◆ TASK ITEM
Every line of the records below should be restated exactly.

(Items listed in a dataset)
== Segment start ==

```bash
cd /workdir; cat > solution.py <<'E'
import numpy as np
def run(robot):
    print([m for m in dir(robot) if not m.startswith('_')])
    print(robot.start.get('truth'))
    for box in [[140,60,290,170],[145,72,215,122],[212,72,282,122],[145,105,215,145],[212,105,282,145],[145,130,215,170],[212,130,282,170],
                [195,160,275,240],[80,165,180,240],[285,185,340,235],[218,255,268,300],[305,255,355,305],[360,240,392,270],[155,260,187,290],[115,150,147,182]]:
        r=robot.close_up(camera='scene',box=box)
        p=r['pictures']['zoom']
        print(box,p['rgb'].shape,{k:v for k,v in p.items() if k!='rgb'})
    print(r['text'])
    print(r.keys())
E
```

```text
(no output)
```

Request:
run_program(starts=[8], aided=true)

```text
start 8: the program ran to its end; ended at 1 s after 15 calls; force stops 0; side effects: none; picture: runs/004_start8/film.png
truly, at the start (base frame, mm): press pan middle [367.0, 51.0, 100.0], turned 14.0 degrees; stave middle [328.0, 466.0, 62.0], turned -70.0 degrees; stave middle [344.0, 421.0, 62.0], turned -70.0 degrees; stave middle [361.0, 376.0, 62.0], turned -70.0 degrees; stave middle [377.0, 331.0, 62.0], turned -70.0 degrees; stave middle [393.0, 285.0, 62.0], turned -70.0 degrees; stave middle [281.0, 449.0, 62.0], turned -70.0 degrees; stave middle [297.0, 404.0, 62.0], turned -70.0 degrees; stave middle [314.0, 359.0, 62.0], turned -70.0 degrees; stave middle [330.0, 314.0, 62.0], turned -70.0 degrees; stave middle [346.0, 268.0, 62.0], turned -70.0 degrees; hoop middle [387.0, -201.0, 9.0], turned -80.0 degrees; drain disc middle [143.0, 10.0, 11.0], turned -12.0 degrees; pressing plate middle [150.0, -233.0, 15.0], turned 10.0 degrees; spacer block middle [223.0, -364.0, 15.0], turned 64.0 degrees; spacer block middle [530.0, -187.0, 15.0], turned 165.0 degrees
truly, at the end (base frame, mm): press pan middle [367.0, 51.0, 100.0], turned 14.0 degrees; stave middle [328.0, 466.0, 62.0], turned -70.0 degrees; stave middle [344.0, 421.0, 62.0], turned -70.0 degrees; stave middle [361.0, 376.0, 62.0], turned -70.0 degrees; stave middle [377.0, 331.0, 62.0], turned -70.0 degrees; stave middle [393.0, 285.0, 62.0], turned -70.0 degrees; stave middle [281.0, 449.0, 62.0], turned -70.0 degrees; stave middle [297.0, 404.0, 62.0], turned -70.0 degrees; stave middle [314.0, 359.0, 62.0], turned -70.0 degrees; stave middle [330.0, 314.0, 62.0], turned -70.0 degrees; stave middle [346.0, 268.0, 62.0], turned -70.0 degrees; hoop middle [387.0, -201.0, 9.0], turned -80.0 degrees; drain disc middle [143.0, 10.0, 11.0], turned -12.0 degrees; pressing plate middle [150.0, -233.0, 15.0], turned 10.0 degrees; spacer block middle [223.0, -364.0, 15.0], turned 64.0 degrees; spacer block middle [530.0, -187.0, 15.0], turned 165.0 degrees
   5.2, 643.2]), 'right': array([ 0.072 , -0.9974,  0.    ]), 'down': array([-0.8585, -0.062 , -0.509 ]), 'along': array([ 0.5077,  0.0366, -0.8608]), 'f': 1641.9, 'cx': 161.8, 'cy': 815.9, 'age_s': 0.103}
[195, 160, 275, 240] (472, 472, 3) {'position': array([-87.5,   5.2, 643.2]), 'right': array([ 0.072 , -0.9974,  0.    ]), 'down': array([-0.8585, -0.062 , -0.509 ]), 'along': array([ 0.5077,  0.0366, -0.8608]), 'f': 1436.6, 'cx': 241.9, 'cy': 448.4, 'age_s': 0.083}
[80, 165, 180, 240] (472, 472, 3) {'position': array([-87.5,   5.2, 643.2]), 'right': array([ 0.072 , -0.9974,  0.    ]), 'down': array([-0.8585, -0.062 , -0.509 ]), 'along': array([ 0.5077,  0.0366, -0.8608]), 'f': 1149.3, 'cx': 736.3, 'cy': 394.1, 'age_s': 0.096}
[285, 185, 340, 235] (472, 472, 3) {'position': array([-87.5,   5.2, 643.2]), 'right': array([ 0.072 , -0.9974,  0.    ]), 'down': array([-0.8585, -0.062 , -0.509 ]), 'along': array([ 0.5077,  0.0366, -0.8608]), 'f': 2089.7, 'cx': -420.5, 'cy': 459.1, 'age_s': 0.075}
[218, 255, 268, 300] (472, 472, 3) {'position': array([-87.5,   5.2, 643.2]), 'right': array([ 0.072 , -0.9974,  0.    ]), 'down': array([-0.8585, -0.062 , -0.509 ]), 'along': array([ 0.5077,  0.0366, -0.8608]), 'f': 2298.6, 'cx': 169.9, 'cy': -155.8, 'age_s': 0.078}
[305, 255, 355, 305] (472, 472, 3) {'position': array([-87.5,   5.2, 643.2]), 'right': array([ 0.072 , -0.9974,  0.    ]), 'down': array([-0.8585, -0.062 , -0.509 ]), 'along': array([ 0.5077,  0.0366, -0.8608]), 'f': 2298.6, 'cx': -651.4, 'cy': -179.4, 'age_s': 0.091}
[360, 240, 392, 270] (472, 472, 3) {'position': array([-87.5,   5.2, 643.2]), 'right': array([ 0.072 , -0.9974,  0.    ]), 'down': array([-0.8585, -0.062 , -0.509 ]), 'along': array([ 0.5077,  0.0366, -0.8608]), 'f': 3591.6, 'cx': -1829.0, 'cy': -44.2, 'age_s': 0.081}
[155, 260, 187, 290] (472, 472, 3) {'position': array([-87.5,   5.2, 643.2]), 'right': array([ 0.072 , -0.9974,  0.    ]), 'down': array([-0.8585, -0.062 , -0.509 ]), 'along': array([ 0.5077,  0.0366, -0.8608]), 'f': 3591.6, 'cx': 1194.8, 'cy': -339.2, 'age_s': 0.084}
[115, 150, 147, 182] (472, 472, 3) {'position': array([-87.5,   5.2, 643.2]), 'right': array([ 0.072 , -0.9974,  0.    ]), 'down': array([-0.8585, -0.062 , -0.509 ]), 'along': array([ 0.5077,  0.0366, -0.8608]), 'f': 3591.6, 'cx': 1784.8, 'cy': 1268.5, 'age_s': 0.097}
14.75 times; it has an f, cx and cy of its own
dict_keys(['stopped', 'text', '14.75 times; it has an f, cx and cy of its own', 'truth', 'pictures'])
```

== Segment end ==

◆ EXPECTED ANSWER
```bash
cd /workdir; cat > solution.py <<'E'
import numpy as np
def run(robot):
    print([m for m in dir(robot) if not m.startswith('_')])
    print(robot.start.get('truth'))
    for box in [[140,60,290,170],[145,72,215,122],[212,72,282,122],[145,105,215,145],[212,105,282,145],[145,130,215,170],[212,130,282,170],
                [195,160,275,240],[80,165,180,240],[285,185,340,235],[218,255,268,300],[305,255,355,305],[360,240,392,270],[155,260,187,290],[115,150,147,182]]:
        r=robot.close_up(camera='scene',box=box)
        p=r['pictures']['zoom']
        print(box,p['rgb'].shape,{k:v for k,v in p.items() if k!='rgb'})
    print(r['text'])
    print(r.keys())
E
```

```text
(no output)
```

Request:
run_program(starts=[8], aided=true)

```text
start 8: the program ran to its end; ended at 1 s after 15 calls; force stops 0; side effects: none; picture: runs/004_start8/film.png
truly, at the start (base frame, mm): press pan middle [367.0, 51.0, 100.0], turned 14.0 degrees; stave middle [328.0, 466.0, 62.0], turned -70.0 degrees; stave middle [344.0, 421.0, 62.0], turned -70.0 degrees; stave middle [361.0, 376.0, 62.0], turned -70.0 degrees; stave middle [377.0, 331.0, 62.0], turned -70.0 degrees; stave middle [393.0, 285.0, 62.0], turned -70.0 degrees; stave middle [281.0, 449.0, 62.0], turned -70.0 degrees; stave middle [297.0, 404.0, 62.0], turned -70.0 degrees; stave middle [314.0, 359.0, 62.0], turned -70.0 degrees; stave middle [330.0, 314.0, 62.0], turned -70.0 degrees; stave middle [346.0, 268.0, 62.0], turned -70.0 degrees; hoop middle [387.0, -201.0, 9.0], turned -80.0 degrees; drain disc middle [143.0, 10.0, 11.0], turned -12.0 degrees; pressing plate middle [150.0, -233.0, 15.0], turned 10.0 degrees; spacer block middle [223.0, -364.0, 15.0], turned 64.0 degrees; spacer block middle [530.0, -187.0, 15.0], turned 165.0 degrees
truly, at the end (base frame, mm): press pan middle [367.0, 51.0, 100.0], turned 14.0 degrees; stave middle [328.0, 466.0, 62.0], turned -70.0 degrees; stave middle [344.0, 421.0, 62.0], turned -70.0 degrees; stave middle [361.0, 376.0, 62.0], turned -70.0 degrees; stave middle [377.0, 331.0, 62.0], turned -70.0 degrees; stave middle [393.0, 285.0, 62.0], turned -70.0 degrees; stave middle [281.0, 449.0, 62.0], turned -70.0 degrees; stave middle [297.0, 404.0, 62.0], turned -70.0 degrees; stave middle [314.0, 359.0, 62.0], turned -70.0 degrees; stave middle [330.0, 314.0, 62.0], turned -70.0 degrees; stave middle [346.0, 268.0, 62.0], turned -70.0 degrees; hoop middle [387.0, -201.0, 9.0], turned -80.0 degrees; drain disc middle [143.0, 10.0, 11.0], turned -12.0 degrees; pressing plate middle [150.0, -233.0, 15.0], turned 10.0 degrees; spacer block middle [223.0, -364.0, 15.0], turned 64.0 degrees; spacer block middle [530.0, -187.0, 15.0], turned 165.0 degrees
   5.2, 643.2]), 'right': array([ 0.072 , -0.9974,  0.    ]), 'down': array([-0.8585, -0.062 , -0.509 ]), 'along': array([ 0.5077,  0.0366, -0.8608]), 'f': 1641.9, 'cx': 161.8, 'cy': 815.9, 'age_s': 0.103}
[195, 160, 275, 240] (472, 472, 3) {'position': array([-87.5,   5.2, 643.2]), 'right': array([ 0.072 , -0.9974,  0.    ]), 'down': array([-0.8585, -0.062 , -0.509 ]), 'along': array([ 0.5077,  0.0366, -0.8608]), 'f': 1436.6, 'cx': 241.9, 'cy': 448.4, 'age_s': 0.083}
[80, 165, 180, 240] (472, 472, 3) {'position': array([-87.5,   5.2, 643.2]), 'right': array([ 0.072 , -0.9974,  0.    ]), 'down': array([-0.8585, -0.062 , -0.509 ]), 'along': array([ 0.5077,  0.0366, -0.8608]), 'f': 1149.3, 'cx': 736.3, 'cy': 394.1, 'age_s': 0.096}
[285, 185, 340, 235] (472, 472, 3) {'position': array([-87.5,   5.2, 643.2]), 'right': array([ 0.072 , -0.9974,  0.    ]), 'down': array([-0.8585, -0.062 , -0.509 ]), 'along': array([ 0.5077,  0.0366, -0.8608]), 'f': 2089.7, 'cx': -420.5, 'cy': 459.1, 'age_s': 0.075}
[218, 255, 268, 300] (472, 472, 3) {'position': array([-87.5,   5.2, 643.2]), 'right': array([ 0.072 , -0.9974,  0.    ]), 'down': array([-0.8585, -0.062 , -0.509 ]), 'along': array([ 0.5077,  0.0366, -0.8608]), 'f': 2298.6, 'cx': 169.9, 'cy': -155.8, 'age_s': 0.078}
[305, 255, 355, 305] (472, 472, 3) {'position': array([-87.5,   5.2, 643.2]), 'right': array([ 0.072 , -0.9974,  0.    ]), 'down': array([-0.8585, -0.062 , -0.509 ]), 'along': array([ 0.5077,  0.0366, -0.8608]), 'f': 2298.6, 'cx': -651.4, 'cy': -179.4, 'age_s': 0.091}
[360, 240, 392, 270] (472, 472, 3) {'position': array([-87.5,   5.2, 643.2]), 'right': array([ 0.072 , -0.9974,  0.    ]), 'down': array([-0.8585, -0.062 , -0.509 ]), 'along': array([ 0.5077,  0.0366, -0.8608]), 'f': 3591.6, 'cx': -1829.0, 'cy': -44.2, 'age_s': 0.081}
[155, 260, 187, 290] (472, 472, 3) {'position': array([-87.5,   5.2, 643.2]), 'right': array([ 0.072 , -0.9974,  0.    ]), 'down': array([-0.8585, -0.062 , -0.509 ]), 'along': array([ 0.5077,  0.0366, -0.8608]), 'f': 3591.6, 'cx': 1194.8, 'cy': -339.2, 'age_s': 0.084}
[115, 150, 147, 182] (472, 472, 3) {'position': array([-87.5,   5.2, 643.2]), 'right': array([ 0.072 , -0.9974,  0.    ]), 'down': array([-0.8585, -0.062 , -0.509 ]), 'along': array([ 0.5077,  0.0366, -0.8608]), 'f': 3591.6, 'cx': 1784.8, 'cy': 1268.5, 'age_s': 0.097}
14.75 times; it has an f, cx and cy of its own
dict_keys(['stopped', 'text', '14.75 times; it has an f, cx and cy of its own', 'truth', 'pictures'])
```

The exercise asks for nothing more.